Mayes Susan D, Becker Stephen P, Waschbusch Daniel A
Department of Psychiatry and Behavioral Health, Penn State College of Medicine, Hershey, 500 University Dr, Hershey, PA, 17033, USA.
Division of Behavioral Medicine and Clinical Psychology, Cincinnati Children's Hospital Medical Center and Department of Pediatrics, University of Cincinnati College of Medicine, Cincinnati, OH, USA.
Res Child Adolesc Psychopathol. 2025 Feb;53(2):151-161. doi: 10.1007/s10802-024-01281-y. Epub 2025 Jan 9.
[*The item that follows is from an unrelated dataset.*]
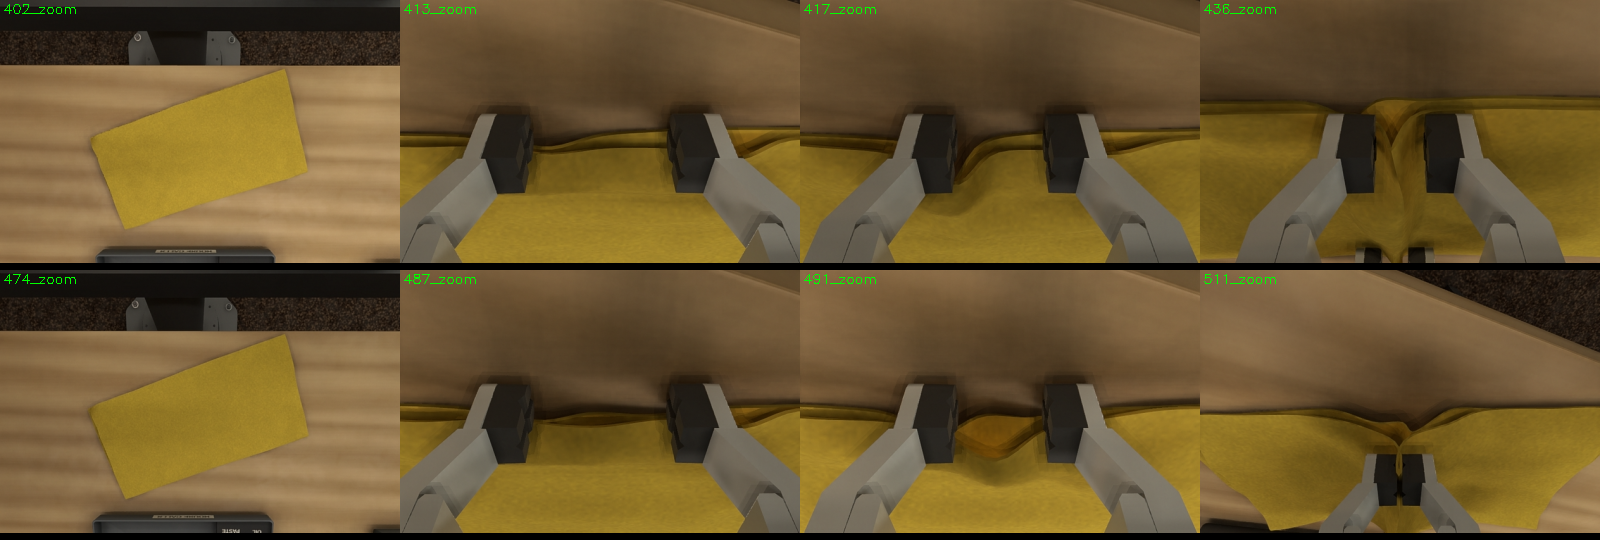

Recently, an association between cognitive disengagement syndrome (CDS), formerly sluggish cognitive tempo, and autism has been documented, but it is not known if the association is due to overlapping autism and CDS traits or if CDS is empirically distinct from autism. Mothers rated 2,209 children 4-17 years (1,177 with autism, 725 with ADHD-Combined type, and 307 with ADHD-Inattentive type) on the Pediatric Behavior Scale. Factor analysis of the Pediatric Behavior Scale items indicated that CDS and autism traits are empirically distinct from each other without cross-loading and are distinct from eight other factors (attention deficit, impulsivity, hyperactivity, oppositional behavior, irritability/anger, conduct problems, depression, and anxiety). CDS total scores were significantly higher in the autism + ADHD-Inattentive and autism + ADHD-Combined groups than in the autism, ADHD-Combined, and ADHD-Inattentive only groups with a nonsignificant difference between the latter three groups. CDS and autism are empirically distinct from each other and from other psychopathology dimensions. Overlapping traits do not explain the association between autism and CDS. Autism in combination with ADHD-Combined or ADHD-Inattentive increases the likelihood of CDS relative to youth who have autism, ADHD-Combined, or ADHD-Inattentive only. Because of the known associations between autism, CDS, and ADHD, both autism and ADHD must be assessed in CDS research and clinically to better understand and explain research findings and provide targeted clinical intervention.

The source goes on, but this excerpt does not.